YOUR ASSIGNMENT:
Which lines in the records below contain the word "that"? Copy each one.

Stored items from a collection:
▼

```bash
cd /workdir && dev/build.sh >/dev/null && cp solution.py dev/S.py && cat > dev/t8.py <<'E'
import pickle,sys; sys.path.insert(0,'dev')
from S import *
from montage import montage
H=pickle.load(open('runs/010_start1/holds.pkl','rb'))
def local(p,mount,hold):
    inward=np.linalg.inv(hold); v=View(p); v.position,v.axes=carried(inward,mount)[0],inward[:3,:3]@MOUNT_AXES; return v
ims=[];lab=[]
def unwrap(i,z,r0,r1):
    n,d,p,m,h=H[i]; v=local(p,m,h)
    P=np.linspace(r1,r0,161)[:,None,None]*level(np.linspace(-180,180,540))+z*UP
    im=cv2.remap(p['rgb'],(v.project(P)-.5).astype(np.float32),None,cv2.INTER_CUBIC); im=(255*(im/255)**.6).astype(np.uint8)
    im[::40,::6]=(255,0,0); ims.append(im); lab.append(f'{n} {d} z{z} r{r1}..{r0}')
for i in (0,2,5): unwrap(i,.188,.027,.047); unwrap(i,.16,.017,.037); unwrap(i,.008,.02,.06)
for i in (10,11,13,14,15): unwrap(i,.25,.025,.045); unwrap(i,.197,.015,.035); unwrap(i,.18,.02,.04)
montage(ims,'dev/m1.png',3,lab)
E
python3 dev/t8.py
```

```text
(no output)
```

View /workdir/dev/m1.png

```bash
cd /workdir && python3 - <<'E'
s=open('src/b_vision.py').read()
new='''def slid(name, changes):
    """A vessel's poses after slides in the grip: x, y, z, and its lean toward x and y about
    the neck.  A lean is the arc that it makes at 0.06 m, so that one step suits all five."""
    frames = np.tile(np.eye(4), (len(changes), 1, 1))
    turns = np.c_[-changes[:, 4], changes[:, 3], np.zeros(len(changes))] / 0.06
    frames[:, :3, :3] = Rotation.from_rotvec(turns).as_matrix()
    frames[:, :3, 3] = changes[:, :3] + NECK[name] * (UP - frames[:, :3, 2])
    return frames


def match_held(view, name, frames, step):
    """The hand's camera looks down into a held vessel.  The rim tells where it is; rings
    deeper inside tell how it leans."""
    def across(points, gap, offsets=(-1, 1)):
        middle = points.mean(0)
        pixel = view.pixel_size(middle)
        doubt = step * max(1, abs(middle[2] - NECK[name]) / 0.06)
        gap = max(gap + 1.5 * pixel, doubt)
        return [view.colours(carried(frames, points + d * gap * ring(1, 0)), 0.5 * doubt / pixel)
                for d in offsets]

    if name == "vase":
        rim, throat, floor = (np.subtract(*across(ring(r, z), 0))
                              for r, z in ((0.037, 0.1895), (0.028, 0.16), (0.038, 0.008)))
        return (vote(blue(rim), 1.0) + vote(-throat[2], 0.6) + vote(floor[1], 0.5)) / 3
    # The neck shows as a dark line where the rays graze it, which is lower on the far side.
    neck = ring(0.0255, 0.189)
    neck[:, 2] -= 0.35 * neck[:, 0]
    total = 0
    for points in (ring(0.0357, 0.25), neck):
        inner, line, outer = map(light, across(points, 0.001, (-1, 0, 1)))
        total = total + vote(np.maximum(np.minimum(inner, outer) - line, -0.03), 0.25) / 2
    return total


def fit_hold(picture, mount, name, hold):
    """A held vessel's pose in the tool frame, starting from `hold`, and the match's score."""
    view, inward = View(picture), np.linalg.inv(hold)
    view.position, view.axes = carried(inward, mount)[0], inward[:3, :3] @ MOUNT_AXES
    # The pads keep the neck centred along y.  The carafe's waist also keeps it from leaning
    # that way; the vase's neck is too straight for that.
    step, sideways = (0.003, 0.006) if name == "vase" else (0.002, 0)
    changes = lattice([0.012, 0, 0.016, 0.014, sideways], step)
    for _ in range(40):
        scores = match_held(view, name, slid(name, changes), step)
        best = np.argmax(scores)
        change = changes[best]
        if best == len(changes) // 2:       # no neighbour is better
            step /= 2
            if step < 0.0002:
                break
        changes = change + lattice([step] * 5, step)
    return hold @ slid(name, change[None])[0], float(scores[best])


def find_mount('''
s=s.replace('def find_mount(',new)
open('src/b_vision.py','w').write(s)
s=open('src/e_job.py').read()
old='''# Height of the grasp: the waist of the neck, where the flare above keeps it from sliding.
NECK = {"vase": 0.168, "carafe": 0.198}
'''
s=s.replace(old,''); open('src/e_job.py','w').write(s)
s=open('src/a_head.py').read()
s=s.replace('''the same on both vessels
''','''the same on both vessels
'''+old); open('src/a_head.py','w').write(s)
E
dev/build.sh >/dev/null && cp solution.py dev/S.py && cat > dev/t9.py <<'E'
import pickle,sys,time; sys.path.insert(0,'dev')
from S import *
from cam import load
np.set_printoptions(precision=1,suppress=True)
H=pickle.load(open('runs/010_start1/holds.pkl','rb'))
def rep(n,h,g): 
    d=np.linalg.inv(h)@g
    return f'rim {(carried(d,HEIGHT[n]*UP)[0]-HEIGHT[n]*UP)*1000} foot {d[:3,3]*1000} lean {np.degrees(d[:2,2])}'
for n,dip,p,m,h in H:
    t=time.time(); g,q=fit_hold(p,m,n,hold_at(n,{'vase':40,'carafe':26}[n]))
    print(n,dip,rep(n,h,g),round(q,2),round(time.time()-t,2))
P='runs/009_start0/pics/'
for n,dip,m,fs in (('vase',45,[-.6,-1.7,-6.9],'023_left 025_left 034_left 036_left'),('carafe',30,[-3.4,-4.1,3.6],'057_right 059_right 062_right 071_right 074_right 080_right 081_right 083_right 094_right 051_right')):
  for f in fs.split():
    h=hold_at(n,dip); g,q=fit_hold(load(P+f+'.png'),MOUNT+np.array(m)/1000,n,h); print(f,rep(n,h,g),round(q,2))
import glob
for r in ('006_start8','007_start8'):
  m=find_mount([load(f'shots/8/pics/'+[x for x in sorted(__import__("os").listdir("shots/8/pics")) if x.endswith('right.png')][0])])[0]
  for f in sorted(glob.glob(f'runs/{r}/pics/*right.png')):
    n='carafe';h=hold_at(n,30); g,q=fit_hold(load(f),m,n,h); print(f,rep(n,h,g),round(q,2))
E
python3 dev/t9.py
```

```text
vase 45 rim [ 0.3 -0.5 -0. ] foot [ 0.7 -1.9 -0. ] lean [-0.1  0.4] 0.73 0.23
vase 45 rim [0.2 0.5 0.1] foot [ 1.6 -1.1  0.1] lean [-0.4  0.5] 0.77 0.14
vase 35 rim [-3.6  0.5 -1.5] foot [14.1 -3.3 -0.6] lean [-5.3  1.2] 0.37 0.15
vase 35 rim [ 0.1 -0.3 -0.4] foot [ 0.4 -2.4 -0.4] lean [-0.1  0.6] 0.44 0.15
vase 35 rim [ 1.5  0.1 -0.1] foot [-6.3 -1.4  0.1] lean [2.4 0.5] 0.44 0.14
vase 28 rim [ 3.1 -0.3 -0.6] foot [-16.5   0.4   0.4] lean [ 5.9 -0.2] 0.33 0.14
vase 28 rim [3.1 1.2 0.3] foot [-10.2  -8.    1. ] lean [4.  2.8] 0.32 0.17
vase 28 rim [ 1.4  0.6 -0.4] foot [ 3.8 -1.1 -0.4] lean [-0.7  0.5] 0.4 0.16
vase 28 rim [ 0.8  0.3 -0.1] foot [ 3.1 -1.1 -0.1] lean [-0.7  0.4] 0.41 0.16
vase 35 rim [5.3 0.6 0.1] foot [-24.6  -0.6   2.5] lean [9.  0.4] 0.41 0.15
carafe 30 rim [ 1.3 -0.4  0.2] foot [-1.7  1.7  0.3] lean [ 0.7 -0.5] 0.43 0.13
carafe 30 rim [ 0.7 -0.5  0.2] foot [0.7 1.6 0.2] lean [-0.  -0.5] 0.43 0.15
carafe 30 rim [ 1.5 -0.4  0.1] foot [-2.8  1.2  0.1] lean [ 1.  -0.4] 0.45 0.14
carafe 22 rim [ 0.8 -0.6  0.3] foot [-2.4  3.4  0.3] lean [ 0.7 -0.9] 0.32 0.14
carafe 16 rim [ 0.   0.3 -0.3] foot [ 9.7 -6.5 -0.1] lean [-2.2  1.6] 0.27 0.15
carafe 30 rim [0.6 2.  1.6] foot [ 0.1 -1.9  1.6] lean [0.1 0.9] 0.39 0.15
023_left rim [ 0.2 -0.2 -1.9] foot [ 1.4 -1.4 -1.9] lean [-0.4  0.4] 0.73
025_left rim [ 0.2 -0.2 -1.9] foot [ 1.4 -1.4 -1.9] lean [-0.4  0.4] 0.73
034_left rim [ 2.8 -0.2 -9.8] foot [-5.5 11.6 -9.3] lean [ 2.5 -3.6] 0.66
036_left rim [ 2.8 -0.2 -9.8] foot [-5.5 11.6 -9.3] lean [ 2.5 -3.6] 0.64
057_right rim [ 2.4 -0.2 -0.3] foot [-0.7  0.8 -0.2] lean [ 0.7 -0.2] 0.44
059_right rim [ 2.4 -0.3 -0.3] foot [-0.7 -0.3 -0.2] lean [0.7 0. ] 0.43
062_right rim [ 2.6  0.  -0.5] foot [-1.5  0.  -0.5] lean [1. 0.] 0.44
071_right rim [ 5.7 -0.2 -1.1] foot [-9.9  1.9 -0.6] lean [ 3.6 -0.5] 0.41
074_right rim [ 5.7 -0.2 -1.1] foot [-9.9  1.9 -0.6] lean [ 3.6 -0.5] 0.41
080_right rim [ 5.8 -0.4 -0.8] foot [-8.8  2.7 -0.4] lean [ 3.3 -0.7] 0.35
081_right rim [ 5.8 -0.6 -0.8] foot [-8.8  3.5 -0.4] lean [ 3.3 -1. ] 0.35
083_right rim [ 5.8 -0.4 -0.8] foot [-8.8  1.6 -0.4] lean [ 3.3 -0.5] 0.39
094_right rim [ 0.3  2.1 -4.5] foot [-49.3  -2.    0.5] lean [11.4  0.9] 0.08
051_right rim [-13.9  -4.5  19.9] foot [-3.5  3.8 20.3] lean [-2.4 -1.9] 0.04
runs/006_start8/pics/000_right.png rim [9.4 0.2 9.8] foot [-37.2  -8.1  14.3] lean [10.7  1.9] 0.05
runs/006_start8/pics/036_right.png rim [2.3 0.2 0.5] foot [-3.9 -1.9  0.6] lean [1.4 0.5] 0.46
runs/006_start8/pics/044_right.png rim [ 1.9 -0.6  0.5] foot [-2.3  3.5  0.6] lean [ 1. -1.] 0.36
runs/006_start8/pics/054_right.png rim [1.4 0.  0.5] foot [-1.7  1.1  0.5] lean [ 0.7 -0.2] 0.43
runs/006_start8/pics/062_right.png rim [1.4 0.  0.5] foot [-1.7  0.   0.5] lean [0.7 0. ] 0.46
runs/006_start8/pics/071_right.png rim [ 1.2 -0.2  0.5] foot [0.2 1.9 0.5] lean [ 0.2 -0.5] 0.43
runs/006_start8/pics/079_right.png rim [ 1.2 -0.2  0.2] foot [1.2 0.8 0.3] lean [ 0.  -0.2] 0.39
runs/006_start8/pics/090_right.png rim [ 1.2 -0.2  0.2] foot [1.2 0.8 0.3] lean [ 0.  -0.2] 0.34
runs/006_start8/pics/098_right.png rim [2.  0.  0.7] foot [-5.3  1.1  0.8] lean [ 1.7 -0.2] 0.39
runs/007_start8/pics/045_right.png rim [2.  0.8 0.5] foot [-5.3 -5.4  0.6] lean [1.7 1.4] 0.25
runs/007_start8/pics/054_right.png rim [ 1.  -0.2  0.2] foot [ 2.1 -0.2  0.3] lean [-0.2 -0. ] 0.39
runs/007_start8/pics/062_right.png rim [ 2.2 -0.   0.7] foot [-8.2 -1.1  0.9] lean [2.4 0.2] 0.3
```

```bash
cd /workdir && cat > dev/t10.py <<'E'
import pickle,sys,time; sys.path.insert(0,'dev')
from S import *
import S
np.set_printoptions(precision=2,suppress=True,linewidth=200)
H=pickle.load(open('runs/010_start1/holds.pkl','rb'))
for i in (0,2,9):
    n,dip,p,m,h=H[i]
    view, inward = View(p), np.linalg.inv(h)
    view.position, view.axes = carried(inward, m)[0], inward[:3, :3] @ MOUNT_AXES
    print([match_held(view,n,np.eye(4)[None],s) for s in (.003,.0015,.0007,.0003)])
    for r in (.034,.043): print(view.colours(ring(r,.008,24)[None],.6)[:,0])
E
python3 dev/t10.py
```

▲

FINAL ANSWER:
    the neck.  A lean is the arc that it makes at 0.06 m, so that one step suits all five."""
    # that way; the vase's neck is too straight for that.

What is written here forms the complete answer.